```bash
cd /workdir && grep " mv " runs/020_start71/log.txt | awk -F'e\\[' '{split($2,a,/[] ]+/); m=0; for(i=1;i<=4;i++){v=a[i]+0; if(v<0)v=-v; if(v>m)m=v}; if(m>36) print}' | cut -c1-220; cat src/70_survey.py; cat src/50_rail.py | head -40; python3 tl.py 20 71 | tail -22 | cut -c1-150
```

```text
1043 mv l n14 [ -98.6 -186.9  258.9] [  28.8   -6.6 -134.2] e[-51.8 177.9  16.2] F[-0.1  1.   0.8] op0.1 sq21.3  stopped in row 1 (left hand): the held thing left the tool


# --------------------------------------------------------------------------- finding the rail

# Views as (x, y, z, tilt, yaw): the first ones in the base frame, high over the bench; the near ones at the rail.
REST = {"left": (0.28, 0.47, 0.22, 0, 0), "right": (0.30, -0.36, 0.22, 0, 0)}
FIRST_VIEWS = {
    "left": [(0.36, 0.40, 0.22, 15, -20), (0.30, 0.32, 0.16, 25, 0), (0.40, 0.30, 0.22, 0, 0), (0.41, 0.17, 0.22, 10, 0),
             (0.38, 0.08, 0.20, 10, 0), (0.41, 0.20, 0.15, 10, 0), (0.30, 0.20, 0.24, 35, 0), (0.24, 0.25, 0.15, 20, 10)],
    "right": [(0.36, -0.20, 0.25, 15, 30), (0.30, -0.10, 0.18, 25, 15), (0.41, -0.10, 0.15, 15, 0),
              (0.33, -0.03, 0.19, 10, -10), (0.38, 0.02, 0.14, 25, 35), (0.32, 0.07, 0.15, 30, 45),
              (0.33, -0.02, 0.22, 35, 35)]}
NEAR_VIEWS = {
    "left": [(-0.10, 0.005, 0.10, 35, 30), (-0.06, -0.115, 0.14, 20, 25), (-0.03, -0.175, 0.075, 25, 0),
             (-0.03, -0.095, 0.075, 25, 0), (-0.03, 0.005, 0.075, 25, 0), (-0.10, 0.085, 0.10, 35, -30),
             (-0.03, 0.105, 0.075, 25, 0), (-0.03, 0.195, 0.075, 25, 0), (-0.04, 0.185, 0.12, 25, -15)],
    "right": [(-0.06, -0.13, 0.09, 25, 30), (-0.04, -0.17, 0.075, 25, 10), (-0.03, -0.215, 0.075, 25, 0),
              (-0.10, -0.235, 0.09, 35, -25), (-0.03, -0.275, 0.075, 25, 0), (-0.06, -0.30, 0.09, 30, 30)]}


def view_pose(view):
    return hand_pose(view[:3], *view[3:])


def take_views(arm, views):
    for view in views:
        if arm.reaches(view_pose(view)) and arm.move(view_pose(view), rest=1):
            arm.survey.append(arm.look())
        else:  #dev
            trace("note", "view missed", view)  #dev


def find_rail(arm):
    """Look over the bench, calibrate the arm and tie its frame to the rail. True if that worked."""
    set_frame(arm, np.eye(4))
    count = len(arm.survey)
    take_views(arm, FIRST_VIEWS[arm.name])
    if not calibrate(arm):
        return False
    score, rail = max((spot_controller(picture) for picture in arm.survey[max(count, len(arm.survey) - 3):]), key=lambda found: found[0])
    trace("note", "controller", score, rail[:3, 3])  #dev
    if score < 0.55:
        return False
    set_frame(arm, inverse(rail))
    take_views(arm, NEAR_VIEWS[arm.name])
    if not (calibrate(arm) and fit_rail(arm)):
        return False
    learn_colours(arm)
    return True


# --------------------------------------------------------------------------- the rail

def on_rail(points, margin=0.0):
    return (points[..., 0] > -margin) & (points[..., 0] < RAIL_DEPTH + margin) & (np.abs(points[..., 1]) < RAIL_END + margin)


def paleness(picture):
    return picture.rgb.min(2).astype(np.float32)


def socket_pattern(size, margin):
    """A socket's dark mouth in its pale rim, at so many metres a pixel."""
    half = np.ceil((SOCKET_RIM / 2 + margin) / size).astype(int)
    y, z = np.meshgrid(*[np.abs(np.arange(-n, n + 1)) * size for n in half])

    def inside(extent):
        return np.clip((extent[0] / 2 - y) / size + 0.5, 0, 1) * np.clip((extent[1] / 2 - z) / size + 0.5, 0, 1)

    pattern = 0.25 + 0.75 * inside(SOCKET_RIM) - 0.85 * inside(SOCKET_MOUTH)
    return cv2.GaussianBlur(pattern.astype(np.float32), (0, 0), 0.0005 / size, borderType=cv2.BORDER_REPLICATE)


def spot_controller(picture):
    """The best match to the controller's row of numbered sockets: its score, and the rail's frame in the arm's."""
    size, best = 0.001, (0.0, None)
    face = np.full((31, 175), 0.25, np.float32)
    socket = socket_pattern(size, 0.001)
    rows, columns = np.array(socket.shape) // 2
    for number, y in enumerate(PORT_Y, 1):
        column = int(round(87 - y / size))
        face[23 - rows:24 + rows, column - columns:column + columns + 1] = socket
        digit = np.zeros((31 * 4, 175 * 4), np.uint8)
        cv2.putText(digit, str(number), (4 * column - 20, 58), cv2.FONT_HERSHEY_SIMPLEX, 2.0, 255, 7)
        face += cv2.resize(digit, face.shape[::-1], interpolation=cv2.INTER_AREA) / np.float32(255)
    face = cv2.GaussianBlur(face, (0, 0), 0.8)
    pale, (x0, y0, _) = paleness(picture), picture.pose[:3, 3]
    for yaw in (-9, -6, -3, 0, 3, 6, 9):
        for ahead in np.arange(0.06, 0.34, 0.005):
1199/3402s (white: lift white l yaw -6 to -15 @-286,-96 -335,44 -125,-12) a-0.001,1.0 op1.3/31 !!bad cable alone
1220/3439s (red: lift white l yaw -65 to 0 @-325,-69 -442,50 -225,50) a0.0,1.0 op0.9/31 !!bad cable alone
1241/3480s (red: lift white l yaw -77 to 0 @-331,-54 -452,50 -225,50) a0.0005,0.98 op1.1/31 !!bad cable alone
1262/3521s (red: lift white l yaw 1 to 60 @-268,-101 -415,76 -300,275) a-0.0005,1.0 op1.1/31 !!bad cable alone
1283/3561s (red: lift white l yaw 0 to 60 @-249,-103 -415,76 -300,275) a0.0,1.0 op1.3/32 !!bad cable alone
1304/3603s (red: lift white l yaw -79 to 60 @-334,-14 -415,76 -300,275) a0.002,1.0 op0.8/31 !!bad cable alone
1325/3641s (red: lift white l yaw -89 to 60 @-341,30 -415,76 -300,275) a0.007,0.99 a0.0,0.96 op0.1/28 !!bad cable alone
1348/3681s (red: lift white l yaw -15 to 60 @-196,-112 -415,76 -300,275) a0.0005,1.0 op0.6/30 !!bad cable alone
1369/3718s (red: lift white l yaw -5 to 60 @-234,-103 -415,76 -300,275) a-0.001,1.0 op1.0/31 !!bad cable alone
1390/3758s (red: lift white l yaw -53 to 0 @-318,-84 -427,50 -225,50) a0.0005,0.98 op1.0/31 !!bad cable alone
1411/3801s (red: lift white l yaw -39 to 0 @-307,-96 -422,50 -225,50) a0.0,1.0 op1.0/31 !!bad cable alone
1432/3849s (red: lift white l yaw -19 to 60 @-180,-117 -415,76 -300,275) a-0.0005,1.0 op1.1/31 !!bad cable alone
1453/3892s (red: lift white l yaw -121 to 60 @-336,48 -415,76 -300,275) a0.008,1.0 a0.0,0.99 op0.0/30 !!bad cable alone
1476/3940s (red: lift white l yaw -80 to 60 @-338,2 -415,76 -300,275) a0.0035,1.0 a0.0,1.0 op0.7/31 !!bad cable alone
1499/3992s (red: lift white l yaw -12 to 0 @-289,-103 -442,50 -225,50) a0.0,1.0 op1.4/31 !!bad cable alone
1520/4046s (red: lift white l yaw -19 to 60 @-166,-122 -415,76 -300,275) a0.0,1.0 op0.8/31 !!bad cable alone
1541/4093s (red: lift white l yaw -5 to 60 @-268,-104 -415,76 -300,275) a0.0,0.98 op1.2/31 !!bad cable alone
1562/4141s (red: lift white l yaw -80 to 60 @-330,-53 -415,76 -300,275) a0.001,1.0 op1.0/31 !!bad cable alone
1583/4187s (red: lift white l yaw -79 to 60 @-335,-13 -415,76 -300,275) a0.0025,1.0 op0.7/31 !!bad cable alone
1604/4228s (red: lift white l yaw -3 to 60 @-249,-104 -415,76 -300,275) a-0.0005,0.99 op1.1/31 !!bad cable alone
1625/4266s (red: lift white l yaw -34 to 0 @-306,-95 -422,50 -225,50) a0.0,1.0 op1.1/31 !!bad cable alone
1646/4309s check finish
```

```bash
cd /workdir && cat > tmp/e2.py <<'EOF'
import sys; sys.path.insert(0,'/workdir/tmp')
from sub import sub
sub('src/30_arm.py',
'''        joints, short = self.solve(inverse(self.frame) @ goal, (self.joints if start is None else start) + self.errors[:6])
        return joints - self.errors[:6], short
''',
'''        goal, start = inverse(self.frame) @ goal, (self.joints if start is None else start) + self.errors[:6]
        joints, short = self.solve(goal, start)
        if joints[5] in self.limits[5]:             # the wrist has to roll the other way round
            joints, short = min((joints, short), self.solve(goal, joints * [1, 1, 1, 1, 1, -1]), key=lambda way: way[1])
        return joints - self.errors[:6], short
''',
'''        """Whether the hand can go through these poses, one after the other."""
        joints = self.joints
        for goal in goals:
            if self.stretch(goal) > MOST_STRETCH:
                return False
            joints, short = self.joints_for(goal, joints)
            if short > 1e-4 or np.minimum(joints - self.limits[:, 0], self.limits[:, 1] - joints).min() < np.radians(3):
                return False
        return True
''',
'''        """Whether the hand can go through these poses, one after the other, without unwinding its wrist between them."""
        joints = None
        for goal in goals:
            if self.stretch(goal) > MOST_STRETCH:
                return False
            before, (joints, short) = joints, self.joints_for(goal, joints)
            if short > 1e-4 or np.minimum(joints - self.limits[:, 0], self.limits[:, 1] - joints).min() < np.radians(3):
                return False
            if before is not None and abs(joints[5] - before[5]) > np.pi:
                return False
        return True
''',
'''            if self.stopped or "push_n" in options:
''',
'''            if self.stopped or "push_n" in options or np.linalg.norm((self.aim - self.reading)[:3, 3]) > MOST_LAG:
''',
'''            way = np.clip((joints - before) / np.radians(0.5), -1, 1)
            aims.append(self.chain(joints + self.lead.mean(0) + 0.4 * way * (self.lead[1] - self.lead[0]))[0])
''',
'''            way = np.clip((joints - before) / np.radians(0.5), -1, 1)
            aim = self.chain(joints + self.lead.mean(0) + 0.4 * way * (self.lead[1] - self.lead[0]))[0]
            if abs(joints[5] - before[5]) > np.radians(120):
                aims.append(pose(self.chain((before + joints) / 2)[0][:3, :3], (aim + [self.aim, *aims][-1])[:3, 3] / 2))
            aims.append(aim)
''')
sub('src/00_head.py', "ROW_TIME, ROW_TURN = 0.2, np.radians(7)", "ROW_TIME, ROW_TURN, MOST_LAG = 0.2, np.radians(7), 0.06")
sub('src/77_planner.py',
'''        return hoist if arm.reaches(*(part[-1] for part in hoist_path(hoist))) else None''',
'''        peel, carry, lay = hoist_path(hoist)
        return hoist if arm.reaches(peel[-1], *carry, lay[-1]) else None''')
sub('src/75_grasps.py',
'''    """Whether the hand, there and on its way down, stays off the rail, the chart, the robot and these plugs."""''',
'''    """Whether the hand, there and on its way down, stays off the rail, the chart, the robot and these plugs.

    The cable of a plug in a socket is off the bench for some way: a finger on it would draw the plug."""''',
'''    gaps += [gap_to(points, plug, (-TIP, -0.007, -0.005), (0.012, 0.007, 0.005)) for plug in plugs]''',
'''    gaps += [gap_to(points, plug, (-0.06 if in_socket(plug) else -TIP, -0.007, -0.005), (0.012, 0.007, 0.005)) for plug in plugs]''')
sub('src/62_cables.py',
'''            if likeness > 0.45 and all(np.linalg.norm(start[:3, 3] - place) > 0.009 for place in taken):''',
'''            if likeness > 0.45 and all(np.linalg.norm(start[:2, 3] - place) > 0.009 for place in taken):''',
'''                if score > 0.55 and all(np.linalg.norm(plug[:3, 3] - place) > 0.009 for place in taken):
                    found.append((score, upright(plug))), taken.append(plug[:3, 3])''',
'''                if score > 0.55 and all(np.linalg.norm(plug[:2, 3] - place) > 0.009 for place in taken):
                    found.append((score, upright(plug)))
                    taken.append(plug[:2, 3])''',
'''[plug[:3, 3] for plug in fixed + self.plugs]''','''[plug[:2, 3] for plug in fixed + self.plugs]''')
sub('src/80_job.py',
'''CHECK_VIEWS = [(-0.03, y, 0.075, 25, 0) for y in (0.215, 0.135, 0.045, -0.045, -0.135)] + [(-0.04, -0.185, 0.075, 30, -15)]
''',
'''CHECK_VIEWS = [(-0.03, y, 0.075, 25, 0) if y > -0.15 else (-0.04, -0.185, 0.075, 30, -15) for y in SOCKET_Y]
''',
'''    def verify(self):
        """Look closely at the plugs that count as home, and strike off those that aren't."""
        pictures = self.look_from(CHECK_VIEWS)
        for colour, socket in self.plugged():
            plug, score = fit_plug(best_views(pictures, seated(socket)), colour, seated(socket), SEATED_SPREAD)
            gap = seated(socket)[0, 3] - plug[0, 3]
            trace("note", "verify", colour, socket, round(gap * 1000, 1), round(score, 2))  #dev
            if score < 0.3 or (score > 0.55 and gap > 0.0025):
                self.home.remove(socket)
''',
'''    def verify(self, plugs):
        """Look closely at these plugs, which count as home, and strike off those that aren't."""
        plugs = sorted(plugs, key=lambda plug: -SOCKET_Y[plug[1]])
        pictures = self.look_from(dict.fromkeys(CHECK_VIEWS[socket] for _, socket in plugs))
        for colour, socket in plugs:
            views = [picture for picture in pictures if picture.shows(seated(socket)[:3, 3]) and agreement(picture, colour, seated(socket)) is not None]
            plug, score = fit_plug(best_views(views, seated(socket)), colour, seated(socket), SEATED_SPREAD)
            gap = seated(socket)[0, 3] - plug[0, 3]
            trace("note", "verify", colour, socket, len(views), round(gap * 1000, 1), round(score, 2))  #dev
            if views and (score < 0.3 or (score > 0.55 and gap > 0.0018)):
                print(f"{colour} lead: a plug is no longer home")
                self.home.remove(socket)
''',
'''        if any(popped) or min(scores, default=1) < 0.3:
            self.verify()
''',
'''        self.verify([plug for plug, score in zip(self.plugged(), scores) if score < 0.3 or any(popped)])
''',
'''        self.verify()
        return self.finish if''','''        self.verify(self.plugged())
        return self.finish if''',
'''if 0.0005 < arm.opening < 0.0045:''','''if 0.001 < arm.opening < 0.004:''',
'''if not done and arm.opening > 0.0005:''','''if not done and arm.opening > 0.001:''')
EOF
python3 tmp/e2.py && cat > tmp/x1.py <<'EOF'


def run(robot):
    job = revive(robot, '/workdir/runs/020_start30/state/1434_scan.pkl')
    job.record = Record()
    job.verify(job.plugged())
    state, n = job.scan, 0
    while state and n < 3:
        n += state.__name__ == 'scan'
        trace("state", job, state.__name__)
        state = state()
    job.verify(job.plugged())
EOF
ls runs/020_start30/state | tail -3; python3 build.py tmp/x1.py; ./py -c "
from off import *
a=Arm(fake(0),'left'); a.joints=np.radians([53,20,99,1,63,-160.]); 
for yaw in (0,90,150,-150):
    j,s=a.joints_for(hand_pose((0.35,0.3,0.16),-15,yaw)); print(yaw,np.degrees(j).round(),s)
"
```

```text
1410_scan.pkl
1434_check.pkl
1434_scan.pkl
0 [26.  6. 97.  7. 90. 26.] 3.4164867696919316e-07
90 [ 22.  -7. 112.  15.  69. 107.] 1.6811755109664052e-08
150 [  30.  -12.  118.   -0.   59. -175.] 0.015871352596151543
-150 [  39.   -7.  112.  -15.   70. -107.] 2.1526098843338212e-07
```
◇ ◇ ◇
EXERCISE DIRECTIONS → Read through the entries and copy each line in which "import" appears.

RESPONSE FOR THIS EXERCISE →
import sys; sys.path.insert(0,'/workdir/tmp')
from sub import sub
from off import *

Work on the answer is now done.